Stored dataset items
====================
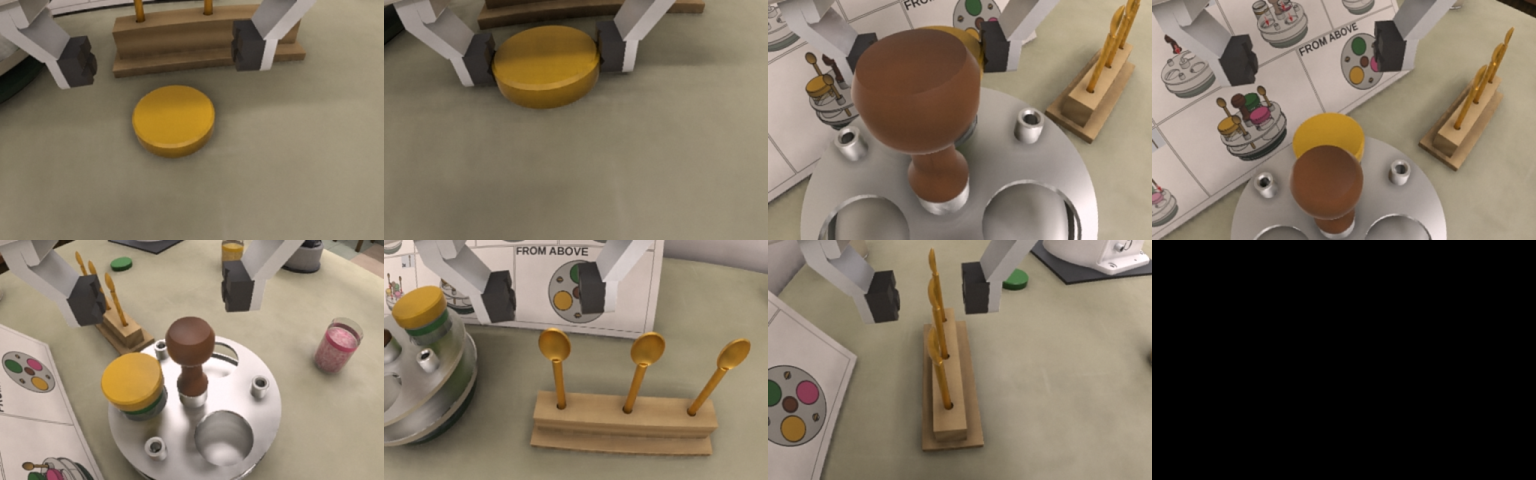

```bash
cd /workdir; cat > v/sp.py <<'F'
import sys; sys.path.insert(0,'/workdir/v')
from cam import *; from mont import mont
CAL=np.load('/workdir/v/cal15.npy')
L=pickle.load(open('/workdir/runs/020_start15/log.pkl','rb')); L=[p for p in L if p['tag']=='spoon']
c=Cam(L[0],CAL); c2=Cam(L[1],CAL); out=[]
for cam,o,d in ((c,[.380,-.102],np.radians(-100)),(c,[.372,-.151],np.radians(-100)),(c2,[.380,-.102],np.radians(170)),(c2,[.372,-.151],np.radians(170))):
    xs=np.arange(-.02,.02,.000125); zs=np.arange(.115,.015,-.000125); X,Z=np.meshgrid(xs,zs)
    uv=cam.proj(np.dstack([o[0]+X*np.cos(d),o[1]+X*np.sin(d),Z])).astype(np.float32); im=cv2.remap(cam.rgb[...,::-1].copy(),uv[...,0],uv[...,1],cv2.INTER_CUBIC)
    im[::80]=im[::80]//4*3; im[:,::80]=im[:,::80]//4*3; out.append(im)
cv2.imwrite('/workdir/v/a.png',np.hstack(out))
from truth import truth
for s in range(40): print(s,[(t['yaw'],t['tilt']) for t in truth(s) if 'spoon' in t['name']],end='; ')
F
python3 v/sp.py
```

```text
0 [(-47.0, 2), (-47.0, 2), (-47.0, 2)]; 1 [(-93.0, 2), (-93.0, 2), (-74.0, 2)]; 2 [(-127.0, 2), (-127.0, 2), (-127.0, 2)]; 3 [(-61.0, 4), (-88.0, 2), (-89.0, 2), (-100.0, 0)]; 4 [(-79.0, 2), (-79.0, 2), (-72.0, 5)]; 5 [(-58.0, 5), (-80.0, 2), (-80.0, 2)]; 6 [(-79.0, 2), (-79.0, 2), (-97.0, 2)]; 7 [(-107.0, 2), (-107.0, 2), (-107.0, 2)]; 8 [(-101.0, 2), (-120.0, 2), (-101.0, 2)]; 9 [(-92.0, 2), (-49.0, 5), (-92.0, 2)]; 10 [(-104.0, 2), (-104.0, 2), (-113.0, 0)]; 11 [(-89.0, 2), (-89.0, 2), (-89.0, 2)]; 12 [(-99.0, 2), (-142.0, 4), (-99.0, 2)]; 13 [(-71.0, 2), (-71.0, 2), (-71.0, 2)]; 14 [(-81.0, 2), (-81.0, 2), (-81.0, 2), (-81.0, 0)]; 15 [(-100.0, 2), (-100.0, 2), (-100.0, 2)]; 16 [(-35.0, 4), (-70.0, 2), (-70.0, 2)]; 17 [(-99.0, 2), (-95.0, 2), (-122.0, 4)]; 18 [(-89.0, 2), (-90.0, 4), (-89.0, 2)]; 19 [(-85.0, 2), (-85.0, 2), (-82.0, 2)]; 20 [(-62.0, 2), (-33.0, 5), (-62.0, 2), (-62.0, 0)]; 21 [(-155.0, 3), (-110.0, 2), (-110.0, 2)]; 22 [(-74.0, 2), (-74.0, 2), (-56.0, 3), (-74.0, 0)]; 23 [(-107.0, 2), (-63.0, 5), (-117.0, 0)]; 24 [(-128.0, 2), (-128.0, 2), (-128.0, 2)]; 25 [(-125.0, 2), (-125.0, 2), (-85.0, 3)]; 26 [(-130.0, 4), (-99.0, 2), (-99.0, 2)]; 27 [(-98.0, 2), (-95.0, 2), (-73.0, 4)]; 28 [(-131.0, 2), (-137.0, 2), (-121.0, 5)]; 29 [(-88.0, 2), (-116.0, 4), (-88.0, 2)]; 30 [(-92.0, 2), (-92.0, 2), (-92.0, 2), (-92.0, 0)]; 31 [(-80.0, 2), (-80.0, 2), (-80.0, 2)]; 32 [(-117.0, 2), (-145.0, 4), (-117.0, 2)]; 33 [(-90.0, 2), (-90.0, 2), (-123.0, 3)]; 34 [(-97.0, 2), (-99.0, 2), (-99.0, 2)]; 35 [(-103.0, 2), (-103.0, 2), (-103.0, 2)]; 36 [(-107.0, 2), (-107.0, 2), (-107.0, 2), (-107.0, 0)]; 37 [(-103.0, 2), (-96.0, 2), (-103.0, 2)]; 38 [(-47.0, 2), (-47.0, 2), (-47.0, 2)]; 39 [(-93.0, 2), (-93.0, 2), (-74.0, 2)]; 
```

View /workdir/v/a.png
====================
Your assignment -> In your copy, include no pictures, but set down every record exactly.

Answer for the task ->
```bash
cd /workdir; cat > v/sp.py <<'F'
import sys; sys.path.insert(0,'/workdir/v')
from cam import *; from mont import mont
CAL=np.load('/workdir/v/cal15.npy')
L=pickle.load(open('/workdir/runs/020_start15/log.pkl','rb')); L=[p for p in L if p['tag']=='spoon']
c=Cam(L[0],CAL); c2=Cam(L[1],CAL); out=[]
for cam,o,d in ((c,[.380,-.102],np.radians(-100)),(c,[.372,-.151],np.radians(-100)),(c2,[.380,-.102],np.radians(170)),(c2,[.372,-.151],np.radians(170))):
    xs=np.arange(-.02,.02,.000125); zs=np.arange(.115,.015,-.000125); X,Z=np.meshgrid(xs,zs)
    uv=cam.proj(np.dstack([o[0]+X*np.cos(d),o[1]+X*np.sin(d),Z])).astype(np.float32); im=cv2.remap(cam.rgb[...,::-1].copy(),uv[...,0],uv[...,1],cv2.INTER_CUBIC)
    im[::80]=im[::80]//4*3; im[:,::80]=im[:,::80]//4*3; out.append(im)
cv2.imwrite('/workdir/v/a.png',np.hstack(out))
from truth import truth
for s in range(40): print(s,[(t['yaw'],t['tilt']) for t in truth(s) if 'spoon' in t['name']],end='; ')
F
python3 v/sp.py
```

```text
0 [(-47.0, 2), (-47.0, 2), (-47.0, 2)]; 1 [(-93.0, 2), (-93.0, 2), (-74.0, 2)]; 2 [(-127.0, 2), (-127.0, 2), (-127.0, 2)]; 3 [(-61.0, 4), (-88.0, 2), (-89.0, 2), (-100.0, 0)]; 4 [(-79.0, 2), (-79.0, 2), (-72.0, 5)]; 5 [(-58.0, 5), (-80.0, 2), (-80.0, 2)]; 6 [(-79.0, 2), (-79.0, 2), (-97.0, 2)]; 7 [(-107.0, 2), (-107.0, 2), (-107.0, 2)]; 8 [(-101.0, 2), (-120.0, 2), (-101.0, 2)]; 9 [(-92.0, 2), (-49.0, 5), (-92.0, 2)]; 10 [(-104.0, 2), (-104.0, 2), (-113.0, 0)]; 11 [(-89.0, 2), (-89.0, 2), (-89.0, 2)]; 12 [(-99.0, 2), (-142.0, 4), (-99.0, 2)]; 13 [(-71.0, 2), (-71.0, 2), (-71.0, 2)]; 14 [(-81.0, 2), (-81.0, 2), (-81.0, 2), (-81.0, 0)]; 15 [(-100.0, 2), (-100.0, 2), (-100.0, 2)]; 16 [(-35.0, 4), (-70.0, 2), (-70.0, 2)]; 17 [(-99.0, 2), (-95.0, 2), (-122.0, 4)]; 18 [(-89.0, 2), (-90.0, 4), (-89.0, 2)]; 19 [(-85.0, 2), (-85.0, 2), (-82.0, 2)]; 20 [(-62.0, 2), (-33.0, 5), (-62.0, 2), (-62.0, 0)]; 21 [(-155.0, 3), (-110.0, 2), (-110.0, 2)]; 22 [(-74.0, 2), (-74.0, 2), (-56.0, 3), (-74.0, 0)]; 23 [(-107.0, 2), (-63.0, 5), (-117.0, 0)]; 24 [(-128.0, 2), (-128.0, 2), (-128.0, 2)]; 25 [(-125.0, 2), (-125.0, 2), (-85.0, 3)]; 26 [(-130.0, 4), (-99.0, 2), (-99.0, 2)]; 27 [(-98.0, 2), (-95.0, 2), (-73.0, 4)]; 28 [(-131.0, 2), (-137.0, 2), (-121.0, 5)]; 29 [(-88.0, 2), (-116.0, 4), (-88.0, 2)]; 30 [(-92.0, 2), (-92.0, 2), (-92.0, 2), (-92.0, 0)]; 31 [(-80.0, 2), (-80.0, 2), (-80.0, 2)]; 32 [(-117.0, 2), (-145.0, 4), (-117.0, 2)]; 33 [(-90.0, 2), (-90.0, 2), (-123.0, 3)]; 34 [(-97.0, 2), (-99.0, 2), (-99.0, 2)]; 35 [(-103.0, 2), (-103.0, 2), (-103.0, 2)]; 36 [(-107.0, 2), (-107.0, 2), (-107.0, 2), (-107.0, 0)]; 37 [(-103.0, 2), (-96.0, 2), (-103.0, 2)]; 38 [(-47.0, 2), (-47.0, 2), (-47.0, 2)]; 39 [(-93.0, 2), (-93.0, 2), (-74.0, 2)]; 
```

View /workdir/v/a.png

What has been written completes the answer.